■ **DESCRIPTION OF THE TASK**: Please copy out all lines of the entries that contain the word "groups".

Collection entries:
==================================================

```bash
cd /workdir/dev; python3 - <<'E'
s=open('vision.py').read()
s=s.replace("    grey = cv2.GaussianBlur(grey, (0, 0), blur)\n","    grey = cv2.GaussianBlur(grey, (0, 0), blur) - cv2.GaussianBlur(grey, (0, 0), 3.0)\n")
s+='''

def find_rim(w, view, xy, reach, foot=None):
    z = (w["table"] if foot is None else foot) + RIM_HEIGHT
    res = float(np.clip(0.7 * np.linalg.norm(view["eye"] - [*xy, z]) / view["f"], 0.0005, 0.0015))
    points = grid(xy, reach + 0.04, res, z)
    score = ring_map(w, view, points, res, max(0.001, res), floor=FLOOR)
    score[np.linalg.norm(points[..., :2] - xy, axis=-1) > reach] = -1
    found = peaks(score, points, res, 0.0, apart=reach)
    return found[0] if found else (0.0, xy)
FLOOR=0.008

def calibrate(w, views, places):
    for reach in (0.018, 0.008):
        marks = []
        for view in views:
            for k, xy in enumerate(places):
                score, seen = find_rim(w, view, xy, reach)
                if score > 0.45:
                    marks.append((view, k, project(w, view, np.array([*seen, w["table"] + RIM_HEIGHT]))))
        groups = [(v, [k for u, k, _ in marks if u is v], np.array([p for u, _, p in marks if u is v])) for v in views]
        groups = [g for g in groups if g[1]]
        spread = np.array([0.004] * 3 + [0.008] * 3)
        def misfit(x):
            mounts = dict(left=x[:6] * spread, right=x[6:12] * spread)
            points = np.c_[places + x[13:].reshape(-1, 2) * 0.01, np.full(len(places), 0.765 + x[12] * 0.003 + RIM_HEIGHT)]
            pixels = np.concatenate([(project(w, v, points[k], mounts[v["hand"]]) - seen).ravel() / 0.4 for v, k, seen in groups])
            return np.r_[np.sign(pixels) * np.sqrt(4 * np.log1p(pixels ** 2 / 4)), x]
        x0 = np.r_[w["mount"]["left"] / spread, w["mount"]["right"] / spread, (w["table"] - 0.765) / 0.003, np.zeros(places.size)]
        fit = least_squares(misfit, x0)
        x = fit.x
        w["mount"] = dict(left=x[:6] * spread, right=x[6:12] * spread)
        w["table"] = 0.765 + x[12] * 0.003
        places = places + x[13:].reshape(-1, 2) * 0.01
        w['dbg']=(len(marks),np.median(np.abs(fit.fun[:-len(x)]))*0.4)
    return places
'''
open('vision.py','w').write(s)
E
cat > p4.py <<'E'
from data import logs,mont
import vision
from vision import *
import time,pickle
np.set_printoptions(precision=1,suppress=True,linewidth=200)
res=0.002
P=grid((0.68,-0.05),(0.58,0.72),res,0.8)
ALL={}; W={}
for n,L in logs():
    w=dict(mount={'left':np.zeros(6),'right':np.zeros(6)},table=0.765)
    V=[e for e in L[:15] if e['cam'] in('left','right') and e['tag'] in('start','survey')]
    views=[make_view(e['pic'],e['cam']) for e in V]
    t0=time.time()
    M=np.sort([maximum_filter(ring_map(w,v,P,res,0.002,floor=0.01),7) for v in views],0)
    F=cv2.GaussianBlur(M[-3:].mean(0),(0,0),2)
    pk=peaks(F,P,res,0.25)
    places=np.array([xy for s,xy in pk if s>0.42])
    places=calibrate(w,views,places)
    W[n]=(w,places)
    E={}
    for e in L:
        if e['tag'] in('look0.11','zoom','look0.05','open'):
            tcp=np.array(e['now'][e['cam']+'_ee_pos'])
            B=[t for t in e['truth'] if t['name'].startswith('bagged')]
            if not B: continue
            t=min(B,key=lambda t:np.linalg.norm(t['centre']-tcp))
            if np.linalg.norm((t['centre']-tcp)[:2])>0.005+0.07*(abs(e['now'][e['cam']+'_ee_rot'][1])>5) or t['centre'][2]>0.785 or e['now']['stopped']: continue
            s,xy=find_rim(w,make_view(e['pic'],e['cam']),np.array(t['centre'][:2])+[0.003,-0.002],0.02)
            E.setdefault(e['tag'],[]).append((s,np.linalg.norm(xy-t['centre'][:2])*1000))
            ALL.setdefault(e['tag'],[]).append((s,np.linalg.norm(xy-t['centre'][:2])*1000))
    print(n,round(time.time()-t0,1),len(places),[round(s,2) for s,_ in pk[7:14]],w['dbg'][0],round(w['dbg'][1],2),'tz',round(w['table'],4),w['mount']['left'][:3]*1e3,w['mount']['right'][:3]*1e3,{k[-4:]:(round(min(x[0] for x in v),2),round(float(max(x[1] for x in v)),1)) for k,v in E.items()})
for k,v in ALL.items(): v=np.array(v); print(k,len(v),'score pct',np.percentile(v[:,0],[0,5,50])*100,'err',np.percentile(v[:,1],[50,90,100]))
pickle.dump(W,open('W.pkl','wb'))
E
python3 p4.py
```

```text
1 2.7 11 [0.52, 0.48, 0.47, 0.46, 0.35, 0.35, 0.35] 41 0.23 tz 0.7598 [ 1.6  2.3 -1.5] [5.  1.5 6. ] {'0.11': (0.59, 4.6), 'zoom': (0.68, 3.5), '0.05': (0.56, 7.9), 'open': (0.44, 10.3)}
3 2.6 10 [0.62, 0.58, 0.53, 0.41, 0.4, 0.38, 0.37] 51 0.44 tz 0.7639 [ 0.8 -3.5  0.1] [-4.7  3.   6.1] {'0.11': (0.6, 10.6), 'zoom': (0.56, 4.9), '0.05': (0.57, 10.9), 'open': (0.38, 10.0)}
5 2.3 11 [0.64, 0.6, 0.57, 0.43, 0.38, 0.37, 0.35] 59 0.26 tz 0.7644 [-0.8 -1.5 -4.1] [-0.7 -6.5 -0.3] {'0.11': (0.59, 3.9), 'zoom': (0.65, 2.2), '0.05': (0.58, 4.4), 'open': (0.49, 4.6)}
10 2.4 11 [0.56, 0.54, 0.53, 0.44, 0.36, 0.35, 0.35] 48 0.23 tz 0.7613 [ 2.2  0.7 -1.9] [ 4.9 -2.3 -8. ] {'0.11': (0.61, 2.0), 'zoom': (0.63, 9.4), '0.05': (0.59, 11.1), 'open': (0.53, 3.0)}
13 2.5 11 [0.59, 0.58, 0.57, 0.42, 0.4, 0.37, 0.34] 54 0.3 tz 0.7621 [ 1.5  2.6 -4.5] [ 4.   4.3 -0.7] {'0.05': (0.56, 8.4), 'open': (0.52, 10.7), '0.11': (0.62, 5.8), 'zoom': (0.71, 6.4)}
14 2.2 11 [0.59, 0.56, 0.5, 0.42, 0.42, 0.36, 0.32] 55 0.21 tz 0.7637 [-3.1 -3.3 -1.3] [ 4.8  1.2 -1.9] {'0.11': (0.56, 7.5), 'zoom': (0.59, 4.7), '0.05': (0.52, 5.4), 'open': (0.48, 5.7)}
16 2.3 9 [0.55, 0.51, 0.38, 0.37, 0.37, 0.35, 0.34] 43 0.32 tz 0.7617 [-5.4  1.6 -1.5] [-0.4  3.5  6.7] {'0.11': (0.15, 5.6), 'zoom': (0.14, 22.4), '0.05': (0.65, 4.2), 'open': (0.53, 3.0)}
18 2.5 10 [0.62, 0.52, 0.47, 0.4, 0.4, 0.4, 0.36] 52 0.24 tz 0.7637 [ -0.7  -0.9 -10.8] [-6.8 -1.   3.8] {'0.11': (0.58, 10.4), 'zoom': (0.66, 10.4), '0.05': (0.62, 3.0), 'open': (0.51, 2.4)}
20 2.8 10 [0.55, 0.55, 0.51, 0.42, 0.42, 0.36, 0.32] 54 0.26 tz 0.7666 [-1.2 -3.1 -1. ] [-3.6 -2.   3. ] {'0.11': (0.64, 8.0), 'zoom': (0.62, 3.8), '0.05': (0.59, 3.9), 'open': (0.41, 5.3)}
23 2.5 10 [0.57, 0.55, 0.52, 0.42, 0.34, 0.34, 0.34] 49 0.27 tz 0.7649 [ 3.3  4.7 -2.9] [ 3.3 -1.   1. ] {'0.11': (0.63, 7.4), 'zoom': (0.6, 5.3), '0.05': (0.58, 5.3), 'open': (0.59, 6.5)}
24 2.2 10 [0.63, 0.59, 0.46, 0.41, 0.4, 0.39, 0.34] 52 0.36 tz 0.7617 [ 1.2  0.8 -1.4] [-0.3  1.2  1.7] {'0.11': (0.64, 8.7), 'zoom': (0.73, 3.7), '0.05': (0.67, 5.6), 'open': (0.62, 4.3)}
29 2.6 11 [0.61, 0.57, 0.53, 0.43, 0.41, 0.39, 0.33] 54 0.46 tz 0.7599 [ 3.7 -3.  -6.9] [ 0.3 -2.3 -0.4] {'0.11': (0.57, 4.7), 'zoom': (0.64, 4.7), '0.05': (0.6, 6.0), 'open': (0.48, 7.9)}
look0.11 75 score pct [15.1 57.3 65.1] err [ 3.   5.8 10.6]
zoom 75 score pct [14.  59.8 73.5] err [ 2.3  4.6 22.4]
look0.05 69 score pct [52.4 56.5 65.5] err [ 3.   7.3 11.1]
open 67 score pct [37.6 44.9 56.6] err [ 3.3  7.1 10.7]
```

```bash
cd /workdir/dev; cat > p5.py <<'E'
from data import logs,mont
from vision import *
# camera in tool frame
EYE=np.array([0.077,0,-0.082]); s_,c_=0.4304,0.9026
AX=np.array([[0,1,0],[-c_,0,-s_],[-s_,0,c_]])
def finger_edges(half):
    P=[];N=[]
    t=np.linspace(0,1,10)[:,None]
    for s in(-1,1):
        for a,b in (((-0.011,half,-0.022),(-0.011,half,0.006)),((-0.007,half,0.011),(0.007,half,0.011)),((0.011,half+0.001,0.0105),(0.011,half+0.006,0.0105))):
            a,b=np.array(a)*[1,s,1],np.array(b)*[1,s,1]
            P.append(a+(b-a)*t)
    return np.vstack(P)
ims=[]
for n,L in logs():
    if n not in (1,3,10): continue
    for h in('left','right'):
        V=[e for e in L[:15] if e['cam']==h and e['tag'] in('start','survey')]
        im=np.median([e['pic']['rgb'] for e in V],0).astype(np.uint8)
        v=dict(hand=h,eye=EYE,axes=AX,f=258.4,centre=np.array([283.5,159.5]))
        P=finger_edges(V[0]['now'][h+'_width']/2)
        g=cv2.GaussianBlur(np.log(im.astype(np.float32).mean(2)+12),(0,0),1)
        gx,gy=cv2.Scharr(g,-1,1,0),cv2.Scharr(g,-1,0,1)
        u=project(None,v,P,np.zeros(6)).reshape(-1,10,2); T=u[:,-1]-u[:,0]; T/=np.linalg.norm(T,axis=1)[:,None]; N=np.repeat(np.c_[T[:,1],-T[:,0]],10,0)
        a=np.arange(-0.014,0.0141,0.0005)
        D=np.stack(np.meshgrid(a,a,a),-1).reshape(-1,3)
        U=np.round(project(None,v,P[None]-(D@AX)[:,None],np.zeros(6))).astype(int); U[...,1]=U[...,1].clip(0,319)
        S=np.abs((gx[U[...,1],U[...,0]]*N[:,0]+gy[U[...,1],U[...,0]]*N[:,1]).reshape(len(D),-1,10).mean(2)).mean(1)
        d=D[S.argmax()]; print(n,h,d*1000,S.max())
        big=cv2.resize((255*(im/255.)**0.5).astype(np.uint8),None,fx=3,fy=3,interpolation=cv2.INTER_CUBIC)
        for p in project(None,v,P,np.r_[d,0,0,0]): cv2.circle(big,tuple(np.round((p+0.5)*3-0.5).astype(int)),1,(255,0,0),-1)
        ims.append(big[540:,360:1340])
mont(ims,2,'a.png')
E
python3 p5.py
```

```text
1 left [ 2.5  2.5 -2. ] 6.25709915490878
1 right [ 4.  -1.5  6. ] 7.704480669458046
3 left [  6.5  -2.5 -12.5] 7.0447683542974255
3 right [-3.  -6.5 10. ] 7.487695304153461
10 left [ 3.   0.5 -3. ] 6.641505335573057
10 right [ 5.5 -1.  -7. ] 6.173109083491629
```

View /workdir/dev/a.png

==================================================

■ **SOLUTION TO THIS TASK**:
        groups = [(v, [k for u, k, _ in marks if u is v], np.array([p for u, _, p in marks if u is v])) for v in views]
        groups = [g for g in groups if g[1]]
            pixels = np.concatenate([(project(w, v, points[k], mounts[v["hand"]]) - seen).ravel() / 0.4 for v, k, seen in groups])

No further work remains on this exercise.